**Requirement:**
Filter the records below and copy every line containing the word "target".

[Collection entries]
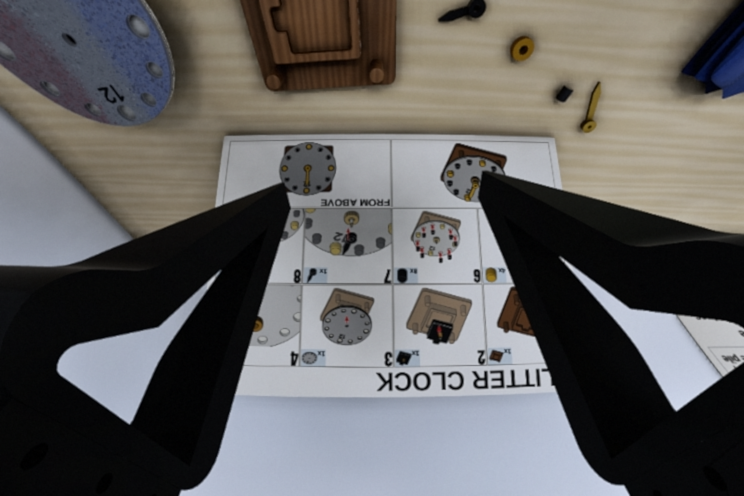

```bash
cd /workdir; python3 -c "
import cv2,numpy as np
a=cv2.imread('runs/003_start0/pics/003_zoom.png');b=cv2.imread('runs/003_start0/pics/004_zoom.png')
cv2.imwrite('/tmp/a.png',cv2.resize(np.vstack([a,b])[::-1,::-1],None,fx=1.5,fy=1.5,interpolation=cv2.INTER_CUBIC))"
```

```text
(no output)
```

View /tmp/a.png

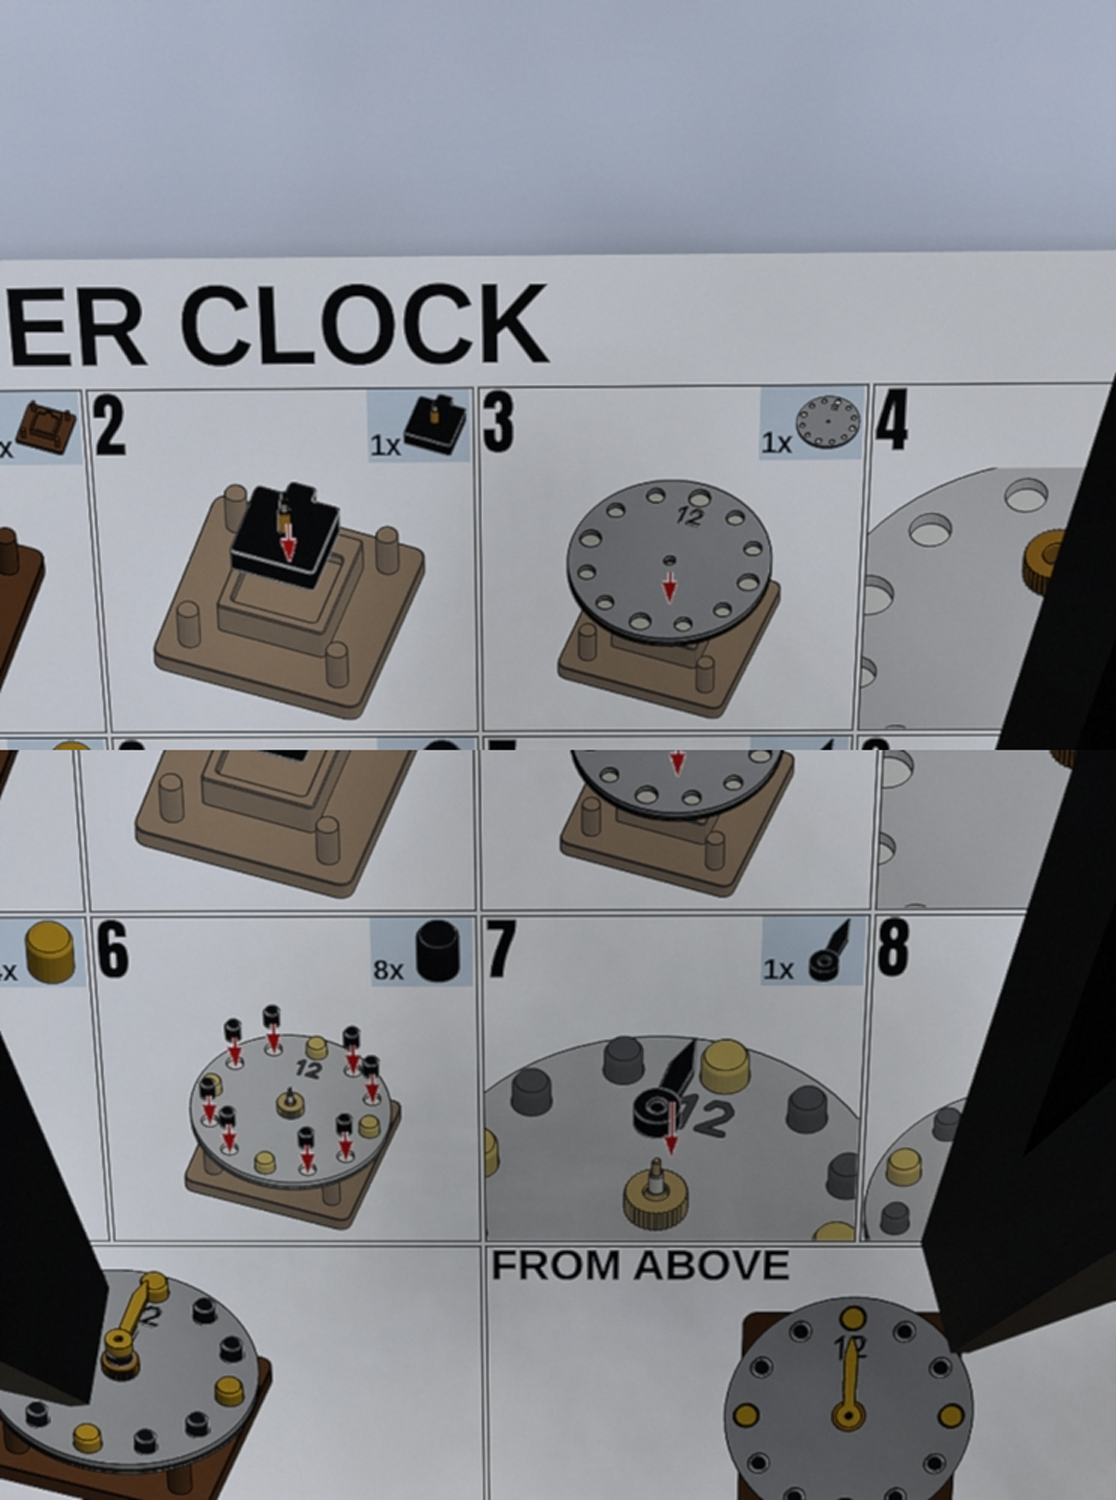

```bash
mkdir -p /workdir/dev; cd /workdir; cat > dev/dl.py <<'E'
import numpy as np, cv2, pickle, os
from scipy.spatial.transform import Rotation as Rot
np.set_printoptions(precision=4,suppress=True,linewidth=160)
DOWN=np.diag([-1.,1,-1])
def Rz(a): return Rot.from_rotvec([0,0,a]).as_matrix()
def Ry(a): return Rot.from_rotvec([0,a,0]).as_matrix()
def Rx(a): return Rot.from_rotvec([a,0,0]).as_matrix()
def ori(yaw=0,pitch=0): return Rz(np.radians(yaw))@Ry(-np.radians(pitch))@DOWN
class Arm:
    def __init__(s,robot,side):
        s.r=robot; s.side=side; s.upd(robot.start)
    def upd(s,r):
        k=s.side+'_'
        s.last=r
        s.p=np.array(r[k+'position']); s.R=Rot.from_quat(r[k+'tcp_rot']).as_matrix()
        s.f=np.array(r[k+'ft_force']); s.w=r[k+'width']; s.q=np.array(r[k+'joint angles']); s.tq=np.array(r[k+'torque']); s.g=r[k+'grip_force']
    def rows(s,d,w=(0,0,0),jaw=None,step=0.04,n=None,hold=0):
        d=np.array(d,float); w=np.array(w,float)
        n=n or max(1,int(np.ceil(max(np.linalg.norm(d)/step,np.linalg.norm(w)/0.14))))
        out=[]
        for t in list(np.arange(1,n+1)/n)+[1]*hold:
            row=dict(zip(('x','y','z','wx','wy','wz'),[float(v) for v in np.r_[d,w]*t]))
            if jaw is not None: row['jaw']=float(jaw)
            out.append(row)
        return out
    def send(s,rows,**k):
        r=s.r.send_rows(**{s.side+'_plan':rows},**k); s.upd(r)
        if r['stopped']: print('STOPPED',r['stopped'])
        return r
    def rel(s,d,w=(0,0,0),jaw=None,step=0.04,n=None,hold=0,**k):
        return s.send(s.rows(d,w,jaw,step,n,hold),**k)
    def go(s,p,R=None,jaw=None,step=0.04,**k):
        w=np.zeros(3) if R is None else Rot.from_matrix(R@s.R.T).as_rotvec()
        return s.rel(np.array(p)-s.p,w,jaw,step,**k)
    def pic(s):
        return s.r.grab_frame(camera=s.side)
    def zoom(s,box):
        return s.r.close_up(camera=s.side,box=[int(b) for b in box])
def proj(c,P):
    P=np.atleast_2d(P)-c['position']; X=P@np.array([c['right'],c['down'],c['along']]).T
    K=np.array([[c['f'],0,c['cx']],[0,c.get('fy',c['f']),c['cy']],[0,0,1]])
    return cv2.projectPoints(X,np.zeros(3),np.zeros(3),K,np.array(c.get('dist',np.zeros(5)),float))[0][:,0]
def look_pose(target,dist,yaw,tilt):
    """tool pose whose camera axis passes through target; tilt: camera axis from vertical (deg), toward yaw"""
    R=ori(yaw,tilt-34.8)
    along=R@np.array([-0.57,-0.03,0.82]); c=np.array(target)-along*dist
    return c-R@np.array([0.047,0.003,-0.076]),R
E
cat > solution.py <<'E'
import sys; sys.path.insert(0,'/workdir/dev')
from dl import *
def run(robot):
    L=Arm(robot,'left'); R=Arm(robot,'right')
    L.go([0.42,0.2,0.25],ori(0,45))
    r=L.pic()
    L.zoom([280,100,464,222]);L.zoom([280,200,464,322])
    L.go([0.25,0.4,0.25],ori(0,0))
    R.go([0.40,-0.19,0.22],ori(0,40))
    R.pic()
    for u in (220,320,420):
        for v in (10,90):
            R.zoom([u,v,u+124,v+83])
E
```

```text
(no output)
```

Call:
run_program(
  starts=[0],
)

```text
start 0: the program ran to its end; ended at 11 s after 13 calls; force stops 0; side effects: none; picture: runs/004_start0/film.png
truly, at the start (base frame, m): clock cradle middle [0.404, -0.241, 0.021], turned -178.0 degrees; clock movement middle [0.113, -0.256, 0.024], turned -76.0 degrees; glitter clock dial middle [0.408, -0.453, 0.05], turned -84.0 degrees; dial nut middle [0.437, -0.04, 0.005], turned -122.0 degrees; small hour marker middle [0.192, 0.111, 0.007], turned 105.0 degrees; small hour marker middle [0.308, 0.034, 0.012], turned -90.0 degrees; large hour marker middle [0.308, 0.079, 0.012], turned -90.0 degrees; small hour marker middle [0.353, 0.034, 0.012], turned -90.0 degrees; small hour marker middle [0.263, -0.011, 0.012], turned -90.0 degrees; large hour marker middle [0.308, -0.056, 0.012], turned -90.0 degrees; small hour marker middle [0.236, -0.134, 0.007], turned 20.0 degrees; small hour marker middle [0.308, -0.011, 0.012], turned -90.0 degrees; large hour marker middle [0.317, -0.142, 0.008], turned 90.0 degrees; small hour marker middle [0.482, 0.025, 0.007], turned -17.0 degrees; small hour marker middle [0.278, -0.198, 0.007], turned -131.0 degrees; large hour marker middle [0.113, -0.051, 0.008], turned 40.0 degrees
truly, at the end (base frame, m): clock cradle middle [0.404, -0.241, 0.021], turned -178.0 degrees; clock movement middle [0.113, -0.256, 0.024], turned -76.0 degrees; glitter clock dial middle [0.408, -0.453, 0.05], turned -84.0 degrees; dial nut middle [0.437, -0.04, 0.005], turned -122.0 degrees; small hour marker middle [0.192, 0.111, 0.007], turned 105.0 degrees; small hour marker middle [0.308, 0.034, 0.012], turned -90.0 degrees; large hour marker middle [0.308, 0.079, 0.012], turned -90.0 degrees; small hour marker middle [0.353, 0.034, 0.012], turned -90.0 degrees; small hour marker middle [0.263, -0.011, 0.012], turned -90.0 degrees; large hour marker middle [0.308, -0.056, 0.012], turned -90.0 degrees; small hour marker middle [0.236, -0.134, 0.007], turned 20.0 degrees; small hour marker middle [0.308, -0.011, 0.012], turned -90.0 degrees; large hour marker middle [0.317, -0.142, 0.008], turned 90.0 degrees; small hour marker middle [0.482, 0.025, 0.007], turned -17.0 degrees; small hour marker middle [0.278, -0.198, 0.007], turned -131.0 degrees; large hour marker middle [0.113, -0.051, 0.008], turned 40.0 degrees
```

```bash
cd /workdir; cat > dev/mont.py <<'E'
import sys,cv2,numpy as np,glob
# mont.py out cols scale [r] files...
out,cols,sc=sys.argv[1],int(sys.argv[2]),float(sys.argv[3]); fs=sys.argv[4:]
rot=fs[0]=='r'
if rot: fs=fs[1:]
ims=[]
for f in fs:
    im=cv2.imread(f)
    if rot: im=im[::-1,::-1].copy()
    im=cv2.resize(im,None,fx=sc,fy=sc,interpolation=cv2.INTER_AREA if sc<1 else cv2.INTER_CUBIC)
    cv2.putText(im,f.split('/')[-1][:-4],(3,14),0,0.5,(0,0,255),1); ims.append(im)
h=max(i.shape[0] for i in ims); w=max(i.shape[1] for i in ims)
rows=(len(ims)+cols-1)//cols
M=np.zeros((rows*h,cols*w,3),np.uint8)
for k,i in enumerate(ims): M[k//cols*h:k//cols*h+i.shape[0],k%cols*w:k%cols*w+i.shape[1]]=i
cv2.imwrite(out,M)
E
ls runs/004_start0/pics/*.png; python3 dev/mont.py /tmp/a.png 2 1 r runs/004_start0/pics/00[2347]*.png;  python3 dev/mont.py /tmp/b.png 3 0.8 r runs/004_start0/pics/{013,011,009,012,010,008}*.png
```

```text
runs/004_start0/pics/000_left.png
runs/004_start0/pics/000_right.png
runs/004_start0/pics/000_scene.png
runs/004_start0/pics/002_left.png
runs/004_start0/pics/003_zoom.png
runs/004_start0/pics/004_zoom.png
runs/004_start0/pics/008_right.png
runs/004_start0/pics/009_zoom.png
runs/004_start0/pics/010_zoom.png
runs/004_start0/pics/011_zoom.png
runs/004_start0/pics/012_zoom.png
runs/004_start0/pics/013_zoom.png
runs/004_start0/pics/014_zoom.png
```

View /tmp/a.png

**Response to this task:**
def look_pose(target,dist,yaw,tilt):
    """tool pose whose camera axis passes through target; tilt: camera axis from vertical (deg), toward yaw"""
    along=R@np.array([-0.57,-0.03,0.82]); c=np.array(target)-along*dist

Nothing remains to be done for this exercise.